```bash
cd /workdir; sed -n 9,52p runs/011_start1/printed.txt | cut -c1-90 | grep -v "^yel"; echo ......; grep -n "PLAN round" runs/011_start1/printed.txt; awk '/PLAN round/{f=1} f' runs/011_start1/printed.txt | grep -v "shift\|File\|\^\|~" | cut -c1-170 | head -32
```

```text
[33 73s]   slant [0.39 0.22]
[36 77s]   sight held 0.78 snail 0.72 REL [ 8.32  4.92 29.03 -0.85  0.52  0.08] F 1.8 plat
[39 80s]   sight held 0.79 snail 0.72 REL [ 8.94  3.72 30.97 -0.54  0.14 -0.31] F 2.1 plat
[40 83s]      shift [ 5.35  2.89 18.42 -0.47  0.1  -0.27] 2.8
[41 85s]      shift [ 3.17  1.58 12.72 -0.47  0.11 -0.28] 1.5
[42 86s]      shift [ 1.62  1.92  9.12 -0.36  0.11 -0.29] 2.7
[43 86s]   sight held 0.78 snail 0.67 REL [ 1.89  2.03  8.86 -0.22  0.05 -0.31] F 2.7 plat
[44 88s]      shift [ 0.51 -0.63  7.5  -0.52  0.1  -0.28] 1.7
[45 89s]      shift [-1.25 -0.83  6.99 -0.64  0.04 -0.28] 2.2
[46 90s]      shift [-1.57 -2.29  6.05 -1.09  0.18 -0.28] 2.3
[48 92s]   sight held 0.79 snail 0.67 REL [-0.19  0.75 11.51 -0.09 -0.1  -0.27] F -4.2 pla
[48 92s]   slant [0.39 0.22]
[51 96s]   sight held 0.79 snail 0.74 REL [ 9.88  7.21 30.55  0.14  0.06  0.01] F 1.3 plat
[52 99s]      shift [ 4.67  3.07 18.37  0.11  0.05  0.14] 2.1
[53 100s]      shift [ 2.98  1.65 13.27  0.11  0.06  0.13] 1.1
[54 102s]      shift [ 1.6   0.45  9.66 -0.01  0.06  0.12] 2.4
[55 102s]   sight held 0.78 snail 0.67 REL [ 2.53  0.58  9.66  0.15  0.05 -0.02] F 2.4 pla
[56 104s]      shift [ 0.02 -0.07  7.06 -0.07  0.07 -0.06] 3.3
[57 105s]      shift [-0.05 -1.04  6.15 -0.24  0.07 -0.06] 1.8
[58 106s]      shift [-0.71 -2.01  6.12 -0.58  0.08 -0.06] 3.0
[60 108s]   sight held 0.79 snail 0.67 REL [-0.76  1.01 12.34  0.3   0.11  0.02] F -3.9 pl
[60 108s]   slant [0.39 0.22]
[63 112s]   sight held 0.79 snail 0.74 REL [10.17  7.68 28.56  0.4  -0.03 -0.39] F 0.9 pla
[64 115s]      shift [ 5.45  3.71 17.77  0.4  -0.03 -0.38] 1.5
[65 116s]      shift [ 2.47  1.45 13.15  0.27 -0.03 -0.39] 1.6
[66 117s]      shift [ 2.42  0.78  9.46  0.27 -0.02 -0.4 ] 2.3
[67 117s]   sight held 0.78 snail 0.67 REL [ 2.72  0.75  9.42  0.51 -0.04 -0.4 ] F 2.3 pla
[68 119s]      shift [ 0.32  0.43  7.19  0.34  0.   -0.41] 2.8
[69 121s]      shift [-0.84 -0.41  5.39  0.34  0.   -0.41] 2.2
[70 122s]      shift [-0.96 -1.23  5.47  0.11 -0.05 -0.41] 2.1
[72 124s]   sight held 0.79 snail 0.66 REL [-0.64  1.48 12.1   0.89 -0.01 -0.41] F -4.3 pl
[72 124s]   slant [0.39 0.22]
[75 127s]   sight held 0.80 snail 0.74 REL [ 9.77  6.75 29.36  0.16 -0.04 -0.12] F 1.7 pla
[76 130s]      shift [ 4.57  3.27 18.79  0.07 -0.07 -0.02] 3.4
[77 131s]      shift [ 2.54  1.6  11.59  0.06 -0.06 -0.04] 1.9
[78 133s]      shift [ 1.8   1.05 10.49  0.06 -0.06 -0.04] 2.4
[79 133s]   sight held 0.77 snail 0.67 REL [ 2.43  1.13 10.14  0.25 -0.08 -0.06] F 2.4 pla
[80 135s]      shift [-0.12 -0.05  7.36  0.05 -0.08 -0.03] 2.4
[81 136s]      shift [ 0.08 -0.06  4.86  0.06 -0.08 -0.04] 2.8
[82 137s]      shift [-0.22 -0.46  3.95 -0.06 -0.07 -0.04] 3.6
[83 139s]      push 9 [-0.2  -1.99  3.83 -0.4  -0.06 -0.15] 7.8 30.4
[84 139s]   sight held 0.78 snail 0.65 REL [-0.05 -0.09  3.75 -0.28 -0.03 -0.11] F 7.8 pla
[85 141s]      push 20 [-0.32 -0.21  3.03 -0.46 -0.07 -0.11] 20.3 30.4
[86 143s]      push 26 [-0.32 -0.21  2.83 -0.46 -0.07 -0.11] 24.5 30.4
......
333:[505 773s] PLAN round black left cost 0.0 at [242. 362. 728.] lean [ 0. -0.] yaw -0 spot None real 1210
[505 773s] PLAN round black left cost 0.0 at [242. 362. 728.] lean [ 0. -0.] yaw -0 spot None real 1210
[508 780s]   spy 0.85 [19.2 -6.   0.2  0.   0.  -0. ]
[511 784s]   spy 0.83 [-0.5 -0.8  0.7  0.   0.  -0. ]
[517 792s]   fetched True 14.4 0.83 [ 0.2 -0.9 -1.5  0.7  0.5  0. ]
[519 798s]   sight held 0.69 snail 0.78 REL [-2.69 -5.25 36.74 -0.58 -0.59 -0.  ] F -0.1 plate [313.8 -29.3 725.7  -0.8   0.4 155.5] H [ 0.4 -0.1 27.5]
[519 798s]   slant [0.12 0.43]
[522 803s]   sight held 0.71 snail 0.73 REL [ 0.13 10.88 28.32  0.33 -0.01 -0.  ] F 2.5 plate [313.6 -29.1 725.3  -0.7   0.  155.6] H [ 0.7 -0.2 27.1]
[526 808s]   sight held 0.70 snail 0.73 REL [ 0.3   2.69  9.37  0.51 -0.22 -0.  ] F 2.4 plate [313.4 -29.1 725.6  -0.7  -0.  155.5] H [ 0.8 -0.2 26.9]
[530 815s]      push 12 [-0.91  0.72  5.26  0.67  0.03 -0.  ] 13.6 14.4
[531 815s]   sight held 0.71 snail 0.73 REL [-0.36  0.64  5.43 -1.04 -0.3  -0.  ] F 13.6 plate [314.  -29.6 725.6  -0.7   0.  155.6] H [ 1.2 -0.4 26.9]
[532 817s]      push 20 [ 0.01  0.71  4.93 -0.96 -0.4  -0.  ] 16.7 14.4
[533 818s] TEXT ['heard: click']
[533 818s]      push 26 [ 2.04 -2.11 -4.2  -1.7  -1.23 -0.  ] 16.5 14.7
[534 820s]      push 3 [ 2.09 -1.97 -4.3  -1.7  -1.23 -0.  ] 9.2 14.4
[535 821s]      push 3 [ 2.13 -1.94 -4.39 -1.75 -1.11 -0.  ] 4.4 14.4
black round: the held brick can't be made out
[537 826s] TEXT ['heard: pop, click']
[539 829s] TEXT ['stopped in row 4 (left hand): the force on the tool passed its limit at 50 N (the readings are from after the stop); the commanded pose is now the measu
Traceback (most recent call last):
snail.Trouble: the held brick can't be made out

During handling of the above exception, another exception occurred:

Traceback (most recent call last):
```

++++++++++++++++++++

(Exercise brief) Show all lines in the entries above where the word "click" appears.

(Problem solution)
[533 818s] TEXT ['heard: click']
[537 826s] TEXT ['heard: pop, click']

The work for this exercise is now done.